The only spikes looking very bad are from the power supply, the rest looks reasonably OK.
- Any piece of wire is also an inductor, a capacitor and a resistor. All three at the same time. Long wires, or thin wires, can create very nasty spikes with switched loads. How does the +24V waveform looks like when measured at the output of the power supply (before the wires to the soldering station)?
- In the schematic there is no capacitor between +24V and GND. There should be at least 2 of them. One of a few hundreds...thousands uF to act as a local energy "reservoir", and in parallel with the +24V electrolytic another 0.1 uF so the high frequency spikes can find a short path through the 0.1uF without going through the long wires up to the power supply. C1 and C2 you have now does not help if the 24V heater is connected before the D2, as the schematic suggests. Either move the C1 and C2 at the anode side, or simply remove the diode and pay attention to the correct polarity when connecting the circuit to its power supply.
- Maybe you can find a broken PC power supply and recover one of those ferrite tor coils to put it in series with the +24V, right near the solder station.
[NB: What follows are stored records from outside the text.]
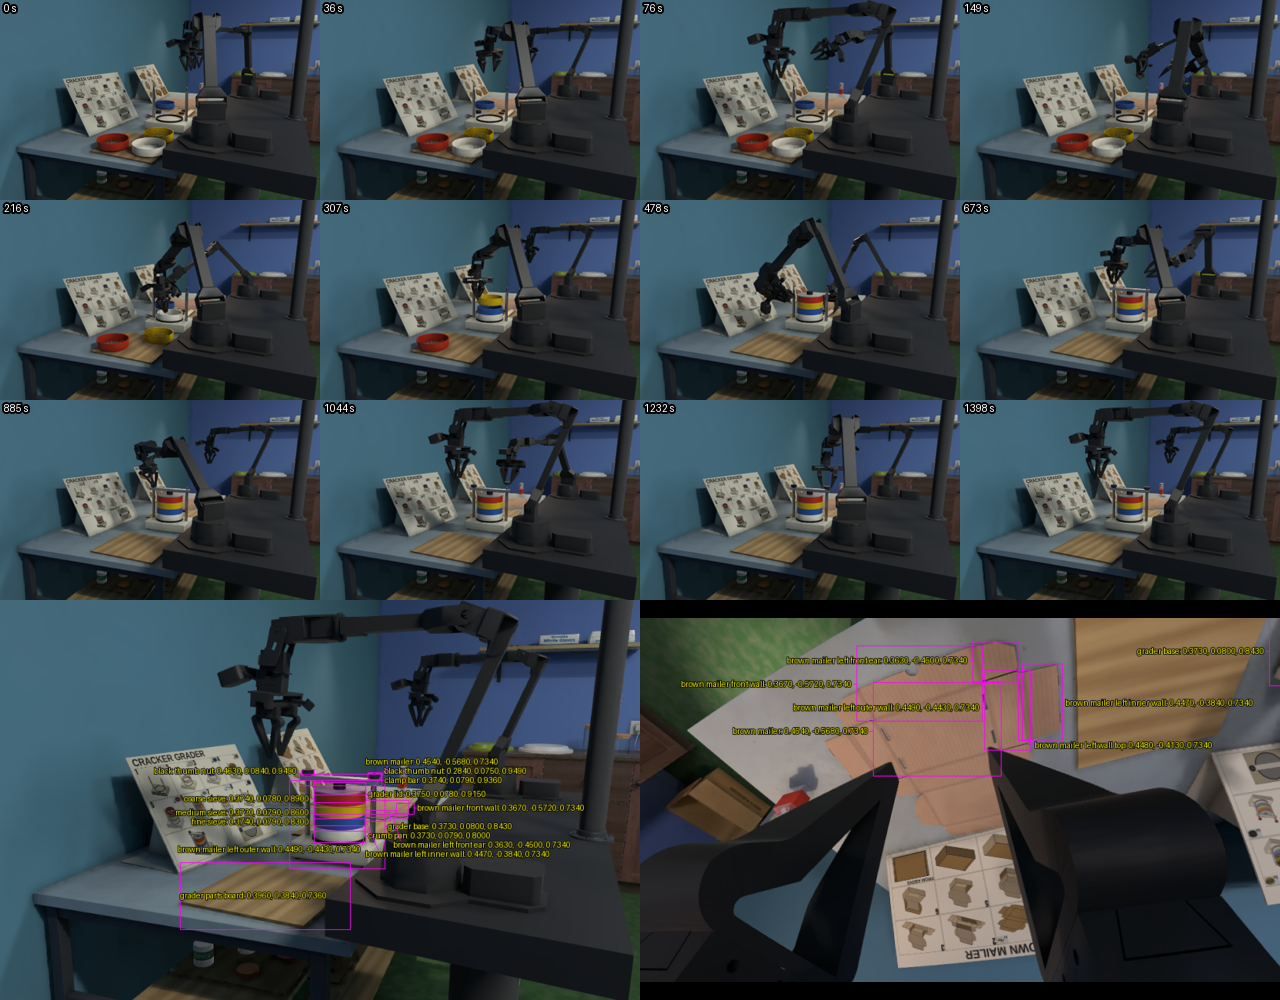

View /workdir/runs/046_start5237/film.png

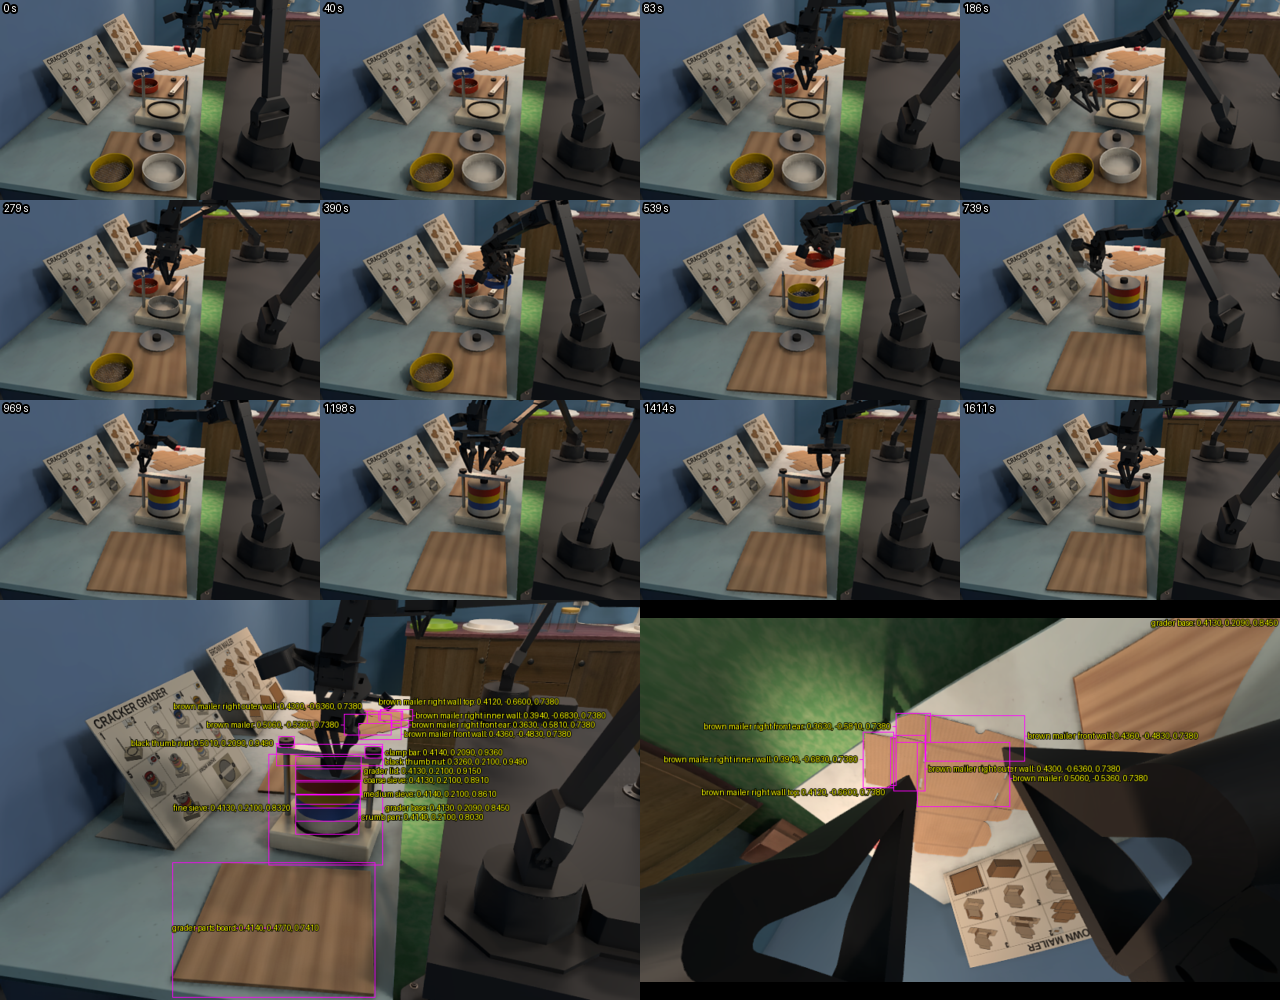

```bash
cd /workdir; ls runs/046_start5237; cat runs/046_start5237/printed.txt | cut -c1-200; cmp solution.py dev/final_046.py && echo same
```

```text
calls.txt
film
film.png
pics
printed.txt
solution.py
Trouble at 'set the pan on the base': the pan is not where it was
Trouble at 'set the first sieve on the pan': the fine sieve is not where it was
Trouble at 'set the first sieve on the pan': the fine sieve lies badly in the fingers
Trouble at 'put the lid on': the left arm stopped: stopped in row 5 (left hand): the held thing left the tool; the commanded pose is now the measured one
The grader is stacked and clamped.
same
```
- The power circuit must have thick connection wires between the power supply, the MOSFET and the soldering iron socket. For example, the 3 multi stranded wires usually found inside 220V/16A power cords (the EU ones made with copper, not cheap Chinese fake 16A - even if they look like copper, if the metal they are made of is attracted by a magnet, that's not good).
- Just to be sure there are no strange ground loops between the PC, the power supply and the oscilloscope, during probing do not connect the Arduino to the PC USB cable, leave the Arduino powered by its own circuit.
- Another thing (we will let this to talk about after fixing the spikes), I suspect that the turn off edge of the MOSFET is not very sharp. The charge accumulated in the GS junction is left to discharge through the 4.7K to ground. If the MOSFET still heats too much, that's where the MOSFET driving circuit can be improved. This is visible in the DS 0429.jpg, where the strong spikes appears only when the MOSFET is turned on, but not when is turned off, suggesting the turn on edge is much faster than the turn off edge. To minimize the power dissipated in the MOSFET, and therefore its temperature, we want fast edges for both on and off switching.